- Born: June 25, 1921 Cernăuți, Romania
- Died: January 23, 2020 (aged 98) Brighton, Massachusetts

= Greta Beer =

Romanian Jewish refugee immigrant to the U.S.

Greta Georgia Beer (née Deligdisch; 25 June 1921 – 23 January 2020) was a Romanian Jew who advocated the rights of thousands of other Holocaust survivors and their families, who collectively lost millions in assets during World War II. Her work culminated in a lawsuit against Swiss banks that resulted in a settlement of more than $1 billion. She spoke six languages fluently: Romanian, German, Polish, French, Italian, and English.

Beer was born and raised in Cernăuți, Romania (now Chernivtsi, Ukraine), and settled in the United States in the early 1950s, becoming a U.S. citizen in 1956.

== Life ==

Greta Beer (née Deligdisch) was born on June 25, 1921, in Cernăuti, Romania. Her father, Siegfried Deligdisch, owned a knitwear factory called Hercules SA that, at its peak, employed 1200 people.

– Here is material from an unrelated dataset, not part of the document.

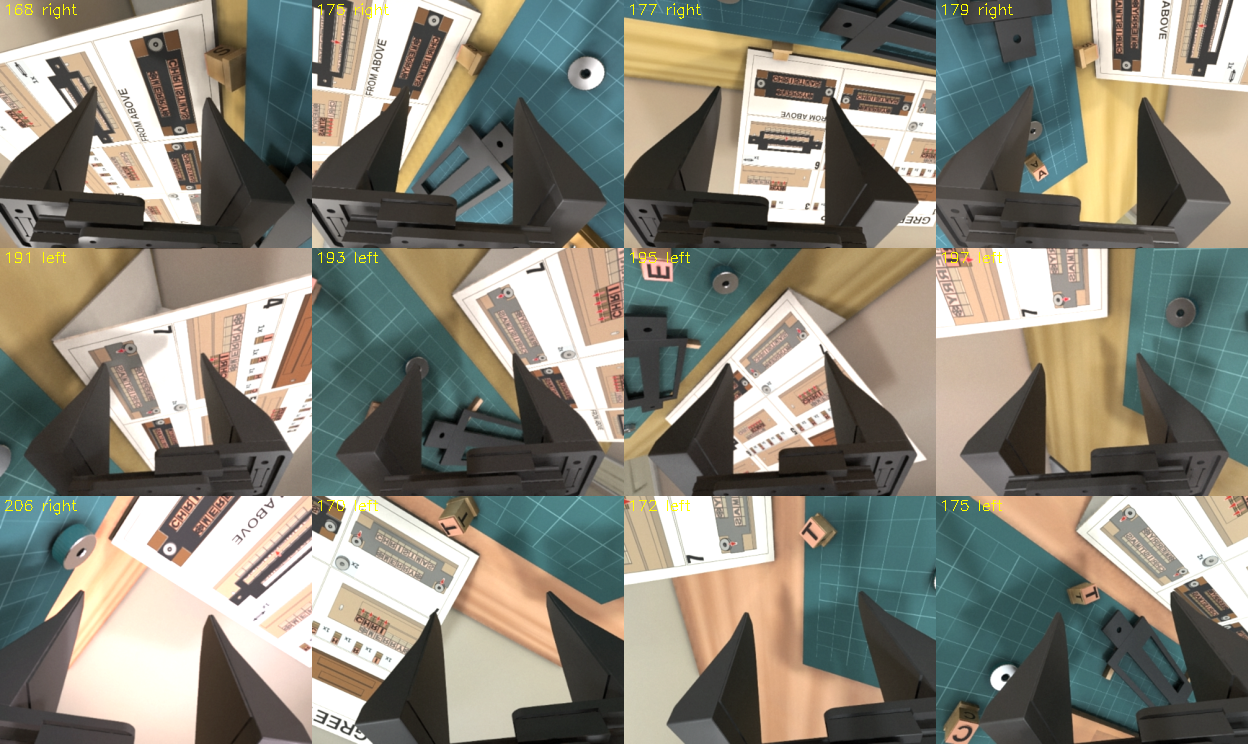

In 1937 a fascist government came into power in Romania, and in 1940 it officially allied itself with the Axis powers of Nazi Germany, Italy and Japan.

The Beers family, which was Jewish, was persecuted under Romania's anti-Jewish laws.

Before the Beers fled the Nazis, Siegfried Deligdisch placed money in Swiss bank accounts. He had a person numbered account and a business account. He died in 1940. The Beer family, with Greta Beer, her mother, and her brother Otto, fled to the United States, where Greta became a citizen. In the 1970s her mother went from bank to bank in Switzerland trying to locate the bank accounts. Greta accompanied her, witnessing her treatment by the Swiss banks.

Realizing that her mother was not the only Jewish refugee whose assets were being kept by Swiss banks, Greta Beer shared her story with Wall Street Journal reporter Peter Gumbel, who wrote an expose on how Swiss banks were hiding the accounts from their refugees owners. On April 23, 1996, Beer testified before Congress.